Similar dispute settling mechanisms to those set out in the contracts could be developed to deal with disputed matters.

I table that letter for the interest of members. It sets out the Government's position and our reliance on good faith from the AMA. I hope that we get it when they go to the Industrial Relations Commission tomorrow.

MR KAINE (11.59): Madam Speaker, I have listened to the debate this morning, which has gone on for a quite long time. The thing that concerns me is that the same vitriolic approach to the subject that has been taken on the floor of the house has obviously been taken outside it. I simply make an appeal for commonsense to prevail in this business. We are not talking about some minor matter. We are talking about the possibility of a total collapse of our health system. We are talking about a situation where people needing urgent surgery simply cannot get it without being put in an ambulance or on an aeroplane and sent to another capital city to have that treatment. That is unacceptable.

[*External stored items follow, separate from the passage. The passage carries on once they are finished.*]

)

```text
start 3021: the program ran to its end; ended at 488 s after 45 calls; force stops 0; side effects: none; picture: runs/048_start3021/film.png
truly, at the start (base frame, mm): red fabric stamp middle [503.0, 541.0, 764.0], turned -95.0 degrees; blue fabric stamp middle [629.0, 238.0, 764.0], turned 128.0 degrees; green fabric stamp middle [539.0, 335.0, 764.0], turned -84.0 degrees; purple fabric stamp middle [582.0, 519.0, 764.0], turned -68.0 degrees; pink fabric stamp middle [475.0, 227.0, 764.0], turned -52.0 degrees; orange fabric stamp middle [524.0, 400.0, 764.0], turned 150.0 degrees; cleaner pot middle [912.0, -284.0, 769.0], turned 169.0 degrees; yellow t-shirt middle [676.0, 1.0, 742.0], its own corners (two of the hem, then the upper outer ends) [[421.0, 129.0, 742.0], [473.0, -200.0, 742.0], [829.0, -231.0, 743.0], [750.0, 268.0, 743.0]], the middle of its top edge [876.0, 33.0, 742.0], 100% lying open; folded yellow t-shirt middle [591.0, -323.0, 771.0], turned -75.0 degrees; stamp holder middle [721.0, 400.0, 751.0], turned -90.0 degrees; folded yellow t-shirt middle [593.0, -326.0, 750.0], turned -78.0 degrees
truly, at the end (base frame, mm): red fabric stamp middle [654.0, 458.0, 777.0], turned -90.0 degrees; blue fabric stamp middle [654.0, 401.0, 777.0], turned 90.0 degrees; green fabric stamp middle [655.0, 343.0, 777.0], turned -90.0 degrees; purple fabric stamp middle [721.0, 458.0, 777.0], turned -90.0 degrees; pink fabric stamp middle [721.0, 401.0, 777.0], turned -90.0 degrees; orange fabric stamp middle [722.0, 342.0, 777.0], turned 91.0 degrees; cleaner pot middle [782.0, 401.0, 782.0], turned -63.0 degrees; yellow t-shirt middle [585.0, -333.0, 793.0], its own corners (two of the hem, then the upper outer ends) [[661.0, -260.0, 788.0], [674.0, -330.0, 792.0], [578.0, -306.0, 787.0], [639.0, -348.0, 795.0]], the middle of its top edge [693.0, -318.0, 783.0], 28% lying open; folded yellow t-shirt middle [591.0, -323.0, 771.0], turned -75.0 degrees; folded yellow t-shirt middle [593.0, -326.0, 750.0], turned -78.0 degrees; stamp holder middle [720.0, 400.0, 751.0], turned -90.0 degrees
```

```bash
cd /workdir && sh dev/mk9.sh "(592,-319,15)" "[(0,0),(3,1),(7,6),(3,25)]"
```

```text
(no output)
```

I put myself in the position of the 300,000 people out there who have not been privy to this debate. I do not know the ins and outs of the pros and cons of the argument; I have not been involved in it. But nothing has convinced me this morning that any kind of commonsense has been applied to the debate so far. The Minister says that there has been five months' worth of negotiation; at the same time, he says that he has spoken to the VMOs once. Where on earth is commonsense?

I think we have a problem here that we are going to have difficulty getting around. Both the person moving this motion and the Minister are ex-trade union officials, and they see the resolution of problems only in the context of the formal arbitration and conciliation system that applies for trade unions. They need to see this problem from a different viewpoint. They need to view it from the position of the rest of us, who are not industrial relations experts, nor do we want to be, but we do want to see a resolution of this problem. Rushing in, as the Minister seems to be doing, without any decent discussion at all at his level, rushing into the arbitration system, which was not set up for resolving this kind of dispute in the first place, is rushing headlong into a very formal conflict resolution problem that we do not need to get into. I am absolutely confident that if the Minister were to spend more than 10 minutes talking to the VMOs face to face - - -

Mr Berry: I have done - three hours.

Mrs Carnell: Once.

Mr Berry: No, I have met them on another occasion as well.

MR KAINE: You have told us that it was only once. I find it quite appalling that we have a situation where our hospitals, in terms of surgery, are virtually closed. We have a community of 300,000 people here, plus another couple of hundred thousand out in the hinterland who depend on our hospitals for their medical treatment, and for all practical purposes it has stopped. Who on earth in good conscience could even sit here for two hours this morning and argue the point on the pros and cons of the technicalities? The fact is that we have no operating hospitals.